XF23mmF2.8 R WR x Julien Rocheblave
My Perspective on Tokyo – My X Story with the XF23mmF2.8 R WR
When I first got into photography, it was for a city I had never even visited: Tokyo. I can’t quite explain why. There was something magnetic about it. The energy, the density, the silent rituals… It was through this city that I first learned how to look. How to wait. How to tell stories. And that’s how photography quietly entered my life — long before I ever set foot in Japan.
For nearly ten years, I explored street photography, mostly in European cities. My approach was always the same: blend in, observe everyday gestures, wait for something to happen — without forcing the image.
Then one day, the chance finally came to experience Tokyo for real. And with it, the opportunity to test a new lens, one that felt perfectly aligned with my philosophy: the XF23mm.

A Tool That Disappears
When I choose a camera or a lens, I’m not looking for specs or superlatives. I care about what it allows me to see — or rather, what it allows to remain visible.
The XF23mmF2.8 R WR is exactly that: discreet, fluid, silent. It adapts to me, not the other way around. It let me photograph Tokyo without interrupting it. And in a city so visually overwhelming, that’s a rare gift.
Suddenly, it wasn’t about “finding the right scene” anymore. It was about learning how to filter a flood of potential images. Ironically, that excess is what led me to leave the city — at least for a while.
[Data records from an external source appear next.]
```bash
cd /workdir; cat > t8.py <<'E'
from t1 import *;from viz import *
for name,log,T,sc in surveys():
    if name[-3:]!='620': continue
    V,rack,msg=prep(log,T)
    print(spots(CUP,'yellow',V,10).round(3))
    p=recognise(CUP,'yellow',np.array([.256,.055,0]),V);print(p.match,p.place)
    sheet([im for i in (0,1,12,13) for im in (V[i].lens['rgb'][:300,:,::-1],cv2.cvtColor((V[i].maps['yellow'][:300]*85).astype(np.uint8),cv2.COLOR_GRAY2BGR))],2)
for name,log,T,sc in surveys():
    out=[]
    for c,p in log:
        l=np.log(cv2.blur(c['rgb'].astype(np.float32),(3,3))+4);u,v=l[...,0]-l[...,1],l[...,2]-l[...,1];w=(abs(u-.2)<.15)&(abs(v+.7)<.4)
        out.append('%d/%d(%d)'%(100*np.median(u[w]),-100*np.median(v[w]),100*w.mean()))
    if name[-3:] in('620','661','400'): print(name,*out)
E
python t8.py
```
Getting Lost to See More Clearly
When I left for rural Japan, I reconnected with a different pace of photography — slower, more intuitive. Where the city imposes rhythm, the countryside offered air and silence. The eye settles differently. The gaze becomes softer, more instinctive.
With a lightweight body and the 23mm shift lens, I could focus entirely on what mattered. I didn’t have to think. The camera simply became a natural extension of my vision.
And it was in that simplicity that something shifted in my way of photographing.


Returning, with New Eyes
When I came back to Tokyo after that pause, the city hadn’t changed — but my approach had. I wasn’t trying to chase the moment anymore. I wanted to listen to it.
I didn’t want to trigger the shutter at the “right” time. I just wanted to be there when it happened. And sometimes… to do nothing at all.
Photographing Tokyo with the XF23mmF2.8 R WR was like looking for stillness within movement. Finding intimacy in chaos. It’s not a flashy lens — and that’s exactly why I loved it. It let me be present without being intrusive. To compose without interfering.

It’s About Intention
What I take away from this journey isn’t a single image. It’s a mindset. I learned that you don’t take a photograph — you receive it. It’s not the gear that makes the picture. It’s the intention you bring to it.
And in that sense, the XF23mmF2.8 R WR was the perfect companion. Not a gadget. Not a distraction. Just a tool that disappears — so the gaze can fully emerge.